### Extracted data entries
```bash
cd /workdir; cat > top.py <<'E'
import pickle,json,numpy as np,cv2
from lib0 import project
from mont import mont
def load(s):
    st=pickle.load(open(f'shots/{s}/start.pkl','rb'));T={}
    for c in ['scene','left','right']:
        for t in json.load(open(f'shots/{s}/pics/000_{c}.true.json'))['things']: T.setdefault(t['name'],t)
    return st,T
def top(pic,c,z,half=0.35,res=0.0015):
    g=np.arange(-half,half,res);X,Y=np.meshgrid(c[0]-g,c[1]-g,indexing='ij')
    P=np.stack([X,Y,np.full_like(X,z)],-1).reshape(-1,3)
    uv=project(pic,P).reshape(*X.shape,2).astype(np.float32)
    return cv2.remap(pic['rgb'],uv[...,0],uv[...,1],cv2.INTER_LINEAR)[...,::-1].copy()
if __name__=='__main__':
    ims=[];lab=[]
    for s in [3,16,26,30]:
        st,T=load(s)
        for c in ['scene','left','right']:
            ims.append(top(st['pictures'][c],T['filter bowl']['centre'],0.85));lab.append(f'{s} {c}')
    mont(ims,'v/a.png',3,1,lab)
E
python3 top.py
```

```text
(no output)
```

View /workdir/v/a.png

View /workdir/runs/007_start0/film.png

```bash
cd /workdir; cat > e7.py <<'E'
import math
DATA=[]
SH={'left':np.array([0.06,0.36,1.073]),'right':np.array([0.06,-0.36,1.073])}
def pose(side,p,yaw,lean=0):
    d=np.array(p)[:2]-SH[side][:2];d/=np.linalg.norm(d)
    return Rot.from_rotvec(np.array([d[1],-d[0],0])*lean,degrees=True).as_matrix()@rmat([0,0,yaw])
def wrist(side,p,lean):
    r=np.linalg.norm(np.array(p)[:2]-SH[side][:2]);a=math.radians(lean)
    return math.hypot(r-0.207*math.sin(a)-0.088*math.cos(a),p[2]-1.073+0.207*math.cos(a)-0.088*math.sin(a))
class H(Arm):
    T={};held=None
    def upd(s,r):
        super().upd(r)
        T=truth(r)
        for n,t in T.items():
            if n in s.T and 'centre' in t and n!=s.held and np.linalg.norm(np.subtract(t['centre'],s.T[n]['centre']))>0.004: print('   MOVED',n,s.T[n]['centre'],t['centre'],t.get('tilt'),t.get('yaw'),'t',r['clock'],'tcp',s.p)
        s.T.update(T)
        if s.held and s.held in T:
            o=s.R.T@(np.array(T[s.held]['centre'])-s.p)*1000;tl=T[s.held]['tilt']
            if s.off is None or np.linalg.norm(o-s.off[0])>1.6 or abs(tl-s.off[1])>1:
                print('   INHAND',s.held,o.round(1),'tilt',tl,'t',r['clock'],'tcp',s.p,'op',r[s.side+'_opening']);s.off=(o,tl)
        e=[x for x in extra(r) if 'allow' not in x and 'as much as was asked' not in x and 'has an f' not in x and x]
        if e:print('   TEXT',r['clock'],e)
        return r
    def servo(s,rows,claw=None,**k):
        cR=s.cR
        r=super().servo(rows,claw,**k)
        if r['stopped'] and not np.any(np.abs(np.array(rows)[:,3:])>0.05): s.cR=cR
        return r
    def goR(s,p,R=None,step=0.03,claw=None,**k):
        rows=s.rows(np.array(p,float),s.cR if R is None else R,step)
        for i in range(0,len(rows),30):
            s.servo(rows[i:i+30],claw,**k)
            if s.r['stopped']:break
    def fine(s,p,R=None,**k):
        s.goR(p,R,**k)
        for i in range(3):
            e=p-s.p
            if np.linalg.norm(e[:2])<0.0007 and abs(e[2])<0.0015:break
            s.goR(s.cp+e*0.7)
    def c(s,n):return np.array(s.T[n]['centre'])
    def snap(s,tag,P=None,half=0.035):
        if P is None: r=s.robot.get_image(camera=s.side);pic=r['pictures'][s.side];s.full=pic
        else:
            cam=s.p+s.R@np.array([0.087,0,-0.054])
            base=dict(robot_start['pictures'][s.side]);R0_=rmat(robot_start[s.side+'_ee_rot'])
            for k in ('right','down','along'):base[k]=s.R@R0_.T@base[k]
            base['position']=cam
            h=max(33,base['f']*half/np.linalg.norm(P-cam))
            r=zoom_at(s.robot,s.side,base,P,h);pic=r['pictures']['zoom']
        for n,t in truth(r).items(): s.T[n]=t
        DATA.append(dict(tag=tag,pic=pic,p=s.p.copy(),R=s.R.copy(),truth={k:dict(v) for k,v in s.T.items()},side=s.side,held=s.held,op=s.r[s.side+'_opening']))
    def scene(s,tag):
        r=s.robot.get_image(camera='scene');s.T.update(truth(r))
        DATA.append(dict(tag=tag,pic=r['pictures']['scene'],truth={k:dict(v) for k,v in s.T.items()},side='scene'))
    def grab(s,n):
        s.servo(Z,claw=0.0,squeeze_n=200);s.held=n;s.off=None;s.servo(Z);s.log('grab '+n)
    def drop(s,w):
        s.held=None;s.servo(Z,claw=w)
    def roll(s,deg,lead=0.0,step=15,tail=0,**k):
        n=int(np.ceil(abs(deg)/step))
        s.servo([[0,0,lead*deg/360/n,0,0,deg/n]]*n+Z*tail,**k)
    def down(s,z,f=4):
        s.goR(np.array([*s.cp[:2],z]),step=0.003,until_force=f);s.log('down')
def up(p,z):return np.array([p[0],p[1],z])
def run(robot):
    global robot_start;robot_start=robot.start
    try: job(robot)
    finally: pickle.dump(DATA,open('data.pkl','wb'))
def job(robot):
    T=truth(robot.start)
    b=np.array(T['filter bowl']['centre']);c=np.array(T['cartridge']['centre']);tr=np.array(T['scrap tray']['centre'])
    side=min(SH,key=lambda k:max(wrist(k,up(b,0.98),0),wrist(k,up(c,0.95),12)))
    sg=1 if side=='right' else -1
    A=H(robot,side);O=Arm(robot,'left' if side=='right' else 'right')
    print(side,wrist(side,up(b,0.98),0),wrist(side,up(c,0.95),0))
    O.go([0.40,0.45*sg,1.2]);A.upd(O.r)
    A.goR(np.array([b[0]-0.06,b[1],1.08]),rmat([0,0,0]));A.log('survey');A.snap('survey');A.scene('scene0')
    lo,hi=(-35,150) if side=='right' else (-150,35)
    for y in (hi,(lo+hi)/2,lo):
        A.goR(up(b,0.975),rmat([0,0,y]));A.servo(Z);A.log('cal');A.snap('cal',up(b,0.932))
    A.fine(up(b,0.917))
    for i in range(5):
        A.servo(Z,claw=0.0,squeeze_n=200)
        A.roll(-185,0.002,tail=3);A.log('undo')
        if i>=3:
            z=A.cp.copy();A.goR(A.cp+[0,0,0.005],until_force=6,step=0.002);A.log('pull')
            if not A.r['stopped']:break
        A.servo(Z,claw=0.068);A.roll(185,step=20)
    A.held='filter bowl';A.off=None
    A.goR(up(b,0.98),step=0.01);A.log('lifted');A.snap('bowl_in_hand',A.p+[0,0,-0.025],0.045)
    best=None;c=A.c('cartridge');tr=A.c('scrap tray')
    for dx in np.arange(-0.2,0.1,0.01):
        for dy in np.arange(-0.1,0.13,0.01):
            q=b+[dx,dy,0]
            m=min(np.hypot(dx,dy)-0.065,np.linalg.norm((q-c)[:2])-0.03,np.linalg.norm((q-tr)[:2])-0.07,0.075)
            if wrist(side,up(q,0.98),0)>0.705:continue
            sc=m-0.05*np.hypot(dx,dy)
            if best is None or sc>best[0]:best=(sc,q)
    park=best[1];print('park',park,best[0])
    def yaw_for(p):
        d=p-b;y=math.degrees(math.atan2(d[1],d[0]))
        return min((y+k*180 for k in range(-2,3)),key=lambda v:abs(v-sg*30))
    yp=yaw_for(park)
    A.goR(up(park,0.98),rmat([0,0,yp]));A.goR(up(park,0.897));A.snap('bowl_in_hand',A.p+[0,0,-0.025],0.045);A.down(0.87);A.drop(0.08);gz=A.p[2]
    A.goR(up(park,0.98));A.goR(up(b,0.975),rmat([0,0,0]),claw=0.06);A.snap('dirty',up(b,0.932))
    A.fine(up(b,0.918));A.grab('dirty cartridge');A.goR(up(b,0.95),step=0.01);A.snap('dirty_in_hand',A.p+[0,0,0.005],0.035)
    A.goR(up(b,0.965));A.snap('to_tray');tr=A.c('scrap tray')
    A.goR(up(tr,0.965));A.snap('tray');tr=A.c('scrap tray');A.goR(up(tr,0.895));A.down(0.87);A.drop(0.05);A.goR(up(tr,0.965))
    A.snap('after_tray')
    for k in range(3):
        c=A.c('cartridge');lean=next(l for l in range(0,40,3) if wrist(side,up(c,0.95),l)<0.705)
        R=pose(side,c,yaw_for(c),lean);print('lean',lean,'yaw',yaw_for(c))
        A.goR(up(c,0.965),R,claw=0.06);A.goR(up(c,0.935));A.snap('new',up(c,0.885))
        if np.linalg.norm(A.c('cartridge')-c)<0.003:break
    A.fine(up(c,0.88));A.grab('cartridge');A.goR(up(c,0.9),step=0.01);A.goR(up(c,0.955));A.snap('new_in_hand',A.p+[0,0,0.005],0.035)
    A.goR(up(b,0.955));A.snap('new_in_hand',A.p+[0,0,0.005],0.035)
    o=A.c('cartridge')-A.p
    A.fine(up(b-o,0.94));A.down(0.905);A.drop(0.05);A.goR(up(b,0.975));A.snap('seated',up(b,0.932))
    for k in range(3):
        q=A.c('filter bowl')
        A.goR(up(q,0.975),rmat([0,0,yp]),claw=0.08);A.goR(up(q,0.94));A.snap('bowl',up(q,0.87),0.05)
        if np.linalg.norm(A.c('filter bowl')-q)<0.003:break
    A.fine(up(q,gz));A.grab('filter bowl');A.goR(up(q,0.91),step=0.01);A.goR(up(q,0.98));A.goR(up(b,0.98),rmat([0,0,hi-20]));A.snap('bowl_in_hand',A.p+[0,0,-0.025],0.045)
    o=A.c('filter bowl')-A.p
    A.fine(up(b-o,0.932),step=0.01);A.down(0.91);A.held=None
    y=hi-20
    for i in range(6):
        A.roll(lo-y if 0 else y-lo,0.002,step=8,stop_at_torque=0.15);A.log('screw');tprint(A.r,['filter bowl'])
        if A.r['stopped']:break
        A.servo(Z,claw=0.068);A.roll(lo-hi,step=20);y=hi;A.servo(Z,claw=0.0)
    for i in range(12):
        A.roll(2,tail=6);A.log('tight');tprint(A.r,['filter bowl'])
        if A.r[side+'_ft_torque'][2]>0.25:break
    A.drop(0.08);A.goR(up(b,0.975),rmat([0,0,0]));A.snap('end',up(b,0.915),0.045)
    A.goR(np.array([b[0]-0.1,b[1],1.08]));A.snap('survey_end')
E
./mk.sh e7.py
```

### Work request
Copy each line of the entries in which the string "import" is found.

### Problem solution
import pickle,json,numpy as np,cv2
from lib0 import project
from mont import mont
import math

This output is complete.